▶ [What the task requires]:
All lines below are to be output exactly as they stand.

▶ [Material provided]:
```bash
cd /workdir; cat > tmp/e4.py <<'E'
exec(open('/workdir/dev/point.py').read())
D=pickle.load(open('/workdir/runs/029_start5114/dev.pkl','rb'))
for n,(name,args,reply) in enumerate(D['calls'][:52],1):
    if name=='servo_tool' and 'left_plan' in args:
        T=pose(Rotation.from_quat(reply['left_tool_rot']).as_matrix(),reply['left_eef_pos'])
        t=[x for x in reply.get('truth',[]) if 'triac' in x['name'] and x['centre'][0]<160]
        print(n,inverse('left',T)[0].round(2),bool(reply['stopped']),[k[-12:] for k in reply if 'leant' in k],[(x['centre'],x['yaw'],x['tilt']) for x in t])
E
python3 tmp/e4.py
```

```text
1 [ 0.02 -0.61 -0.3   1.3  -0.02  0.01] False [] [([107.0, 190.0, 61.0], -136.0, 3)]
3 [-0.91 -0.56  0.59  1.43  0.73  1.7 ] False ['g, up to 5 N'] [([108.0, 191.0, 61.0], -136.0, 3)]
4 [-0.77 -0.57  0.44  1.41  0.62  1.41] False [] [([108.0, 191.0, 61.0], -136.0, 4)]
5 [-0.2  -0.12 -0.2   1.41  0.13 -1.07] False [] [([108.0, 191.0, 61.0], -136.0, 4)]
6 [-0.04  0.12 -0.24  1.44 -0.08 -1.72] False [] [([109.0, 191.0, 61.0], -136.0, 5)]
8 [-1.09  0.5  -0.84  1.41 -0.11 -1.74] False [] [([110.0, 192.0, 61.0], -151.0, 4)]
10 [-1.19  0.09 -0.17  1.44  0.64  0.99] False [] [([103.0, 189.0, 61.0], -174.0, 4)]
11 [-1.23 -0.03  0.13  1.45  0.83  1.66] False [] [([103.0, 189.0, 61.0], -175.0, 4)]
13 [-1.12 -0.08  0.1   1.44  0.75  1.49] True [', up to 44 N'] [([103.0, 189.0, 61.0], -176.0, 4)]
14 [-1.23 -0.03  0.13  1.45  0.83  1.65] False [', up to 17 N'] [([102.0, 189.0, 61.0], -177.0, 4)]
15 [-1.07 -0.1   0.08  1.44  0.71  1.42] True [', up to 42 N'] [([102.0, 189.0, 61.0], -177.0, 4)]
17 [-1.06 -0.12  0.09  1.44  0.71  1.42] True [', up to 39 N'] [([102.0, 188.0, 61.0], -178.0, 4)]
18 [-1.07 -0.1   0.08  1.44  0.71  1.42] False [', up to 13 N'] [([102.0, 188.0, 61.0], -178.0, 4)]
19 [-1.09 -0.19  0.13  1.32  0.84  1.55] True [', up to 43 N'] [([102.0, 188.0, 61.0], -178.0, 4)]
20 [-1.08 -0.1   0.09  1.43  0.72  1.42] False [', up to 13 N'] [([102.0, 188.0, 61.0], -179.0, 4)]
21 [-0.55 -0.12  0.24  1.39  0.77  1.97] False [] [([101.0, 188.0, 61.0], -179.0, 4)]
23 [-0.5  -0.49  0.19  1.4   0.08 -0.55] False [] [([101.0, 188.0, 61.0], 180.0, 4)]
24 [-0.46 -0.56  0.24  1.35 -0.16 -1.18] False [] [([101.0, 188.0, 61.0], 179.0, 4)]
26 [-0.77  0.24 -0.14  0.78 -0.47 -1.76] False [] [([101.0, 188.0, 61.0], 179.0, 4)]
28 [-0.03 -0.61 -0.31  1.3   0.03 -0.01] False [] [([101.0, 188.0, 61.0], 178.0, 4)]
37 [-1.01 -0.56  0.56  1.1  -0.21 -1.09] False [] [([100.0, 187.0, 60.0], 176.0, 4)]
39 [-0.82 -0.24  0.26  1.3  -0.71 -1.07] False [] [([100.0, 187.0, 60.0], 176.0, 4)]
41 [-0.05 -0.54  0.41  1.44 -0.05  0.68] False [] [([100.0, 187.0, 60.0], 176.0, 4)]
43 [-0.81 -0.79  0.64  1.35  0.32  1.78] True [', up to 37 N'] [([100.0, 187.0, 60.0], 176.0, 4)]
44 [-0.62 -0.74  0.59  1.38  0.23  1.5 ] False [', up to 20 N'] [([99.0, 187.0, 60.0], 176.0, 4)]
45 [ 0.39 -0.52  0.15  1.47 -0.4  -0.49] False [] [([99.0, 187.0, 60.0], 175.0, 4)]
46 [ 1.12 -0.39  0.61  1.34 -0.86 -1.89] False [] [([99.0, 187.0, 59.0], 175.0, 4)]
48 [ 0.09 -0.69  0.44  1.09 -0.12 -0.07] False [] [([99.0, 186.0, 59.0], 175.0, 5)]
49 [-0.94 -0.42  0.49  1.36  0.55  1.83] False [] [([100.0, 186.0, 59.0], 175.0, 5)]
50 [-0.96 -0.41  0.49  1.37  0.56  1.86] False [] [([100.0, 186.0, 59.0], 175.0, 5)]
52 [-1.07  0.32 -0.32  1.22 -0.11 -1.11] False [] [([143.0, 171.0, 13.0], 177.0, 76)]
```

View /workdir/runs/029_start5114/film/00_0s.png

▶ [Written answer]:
```bash
cd /workdir; cat > tmp/e4.py <<'E'
exec(open('/workdir/dev/point.py').read())
D=pickle.load(open('/workdir/runs/029_start5114/dev.pkl','rb'))
for n,(name,args,reply) in enumerate(D['calls'][:52],1):
    if name=='servo_tool' and 'left_plan' in args:
        T=pose(Rotation.from_quat(reply['left_tool_rot']).as_matrix(),reply['left_eef_pos'])
        t=[x for x in reply.get('truth',[]) if 'triac' in x['name'] and x['centre'][0]<160]
        print(n,inverse('left',T)[0].round(2),bool(reply['stopped']),[k[-12:] for k in reply if 'leant' in k],[(x['centre'],x['yaw'],x['tilt']) for x in t])
E
python3 tmp/e4.py
```

```text
1 [ 0.02 -0.61 -0.3   1.3  -0.02  0.01] False [] [([107.0, 190.0, 61.0], -136.0, 3)]
3 [-0.91 -0.56  0.59  1.43  0.73  1.7 ] False ['g, up to 5 N'] [([108.0, 191.0, 61.0], -136.0, 3)]
4 [-0.77 -0.57  0.44  1.41  0.62  1.41] False [] [([108.0, 191.0, 61.0], -136.0, 4)]
5 [-0.2  -0.12 -0.2   1.41  0.13 -1.07] False [] [([108.0, 191.0, 61.0], -136.0, 4)]
6 [-0.04  0.12 -0.24  1.44 -0.08 -1.72] False [] [([109.0, 191.0, 61.0], -136.0, 5)]
8 [-1.09  0.5  -0.84  1.41 -0.11 -1.74] False [] [([110.0, 192.0, 61.0], -151.0, 4)]
10 [-1.19  0.09 -0.17  1.44  0.64  0.99] False [] [([103.0, 189.0, 61.0], -174.0, 4)]
11 [-1.23 -0.03  0.13  1.45  0.83  1.66] False [] [([103.0, 189.0, 61.0], -175.0, 4)]
13 [-1.12 -0.08  0.1   1.44  0.75  1.49] True [', up to 44 N'] [([103.0, 189.0, 61.0], -176.0, 4)]
14 [-1.23 -0.03  0.13  1.45  0.83  1.65] False [', up to 17 N'] [([102.0, 189.0, 61.0], -177.0, 4)]
15 [-1.07 -0.1   0.08  1.44  0.71  1.42] True [', up to 42 N'] [([102.0, 189.0, 61.0], -177.0, 4)]
17 [-1.06 -0.12  0.09  1.44  0.71  1.42] True [', up to 39 N'] [([102.0, 188.0, 61.0], -178.0, 4)]
18 [-1.07 -0.1   0.08  1.44  0.71  1.42] False [', up to 13 N'] [([102.0, 188.0, 61.0], -178.0, 4)]
19 [-1.09 -0.19  0.13  1.32  0.84  1.55] True [', up to 43 N'] [([102.0, 188.0, 61.0], -178.0, 4)]
20 [-1.08 -0.1   0.09  1.43  0.72  1.42] False [', up to 13 N'] [([102.0, 188.0, 61.0], -179.0, 4)]
21 [-0.55 -0.12  0.24  1.39  0.77  1.97] False [] [([101.0, 188.0, 61.0], -179.0, 4)]
23 [-0.5  -0.49  0.19  1.4   0.08 -0.55] False [] [([101.0, 188.0, 61.0], 180.0, 4)]
24 [-0.46 -0.56  0.24  1.35 -0.16 -1.18] False [] [([101.0, 188.0, 61.0], 179.0, 4)]
26 [-0.77  0.24 -0.14  0.78 -0.47 -1.76] False [] [([101.0, 188.0, 61.0], 179.0, 4)]
28 [-0.03 -0.61 -0.31  1.3   0.03 -0.01] False [] [([101.0, 188.0, 61.0], 178.0, 4)]
37 [-1.01 -0.56  0.56  1.1  -0.21 -1.09] False [] [([100.0, 187.0, 60.0], 176.0, 4)]
39 [-0.82 -0.24  0.26  1.3  -0.71 -1.07] False [] [([100.0, 187.0, 60.0], 176.0, 4)]
41 [-0.05 -0.54  0.41  1.44 -0.05  0.68] False [] [([100.0, 187.0, 60.0], 176.0, 4)]
43 [-0.81 -0.79  0.64  1.35  0.32  1.78] True [', up to 37 N'] [([100.0, 187.0, 60.0], 176.0, 4)]
44 [-0.62 -0.74  0.59  1.38  0.23  1.5 ] False [', up to 20 N'] [([99.0, 187.0, 60.0], 176.0, 4)]
45 [ 0.39 -0.52  0.15  1.47 -0.4  -0.49] False [] [([99.0, 187.0, 60.0], 175.0, 4)]
46 [ 1.12 -0.39  0.61  1.34 -0.86 -1.89] False [] [([99.0, 187.0, 59.0], 175.0, 4)]
48 [ 0.09 -0.69  0.44  1.09 -0.12 -0.07] False [] [([99.0, 186.0, 59.0], 175.0, 5)]
49 [-0.94 -0.42  0.49  1.36  0.55  1.83] False [] [([100.0, 186.0, 59.0], 175.0, 5)]
50 [-0.96 -0.41  0.49  1.37  0.56  1.86] False [] [([100.0, 186.0, 59.0], 175.0, 5)]
52 [-1.07  0.32 -0.32  1.22 -0.11 -1.11] False [] [([143.0, 171.0, 13.0], 177.0, 76)]
```

View /workdir/runs/029_start5114/film/00_0s.png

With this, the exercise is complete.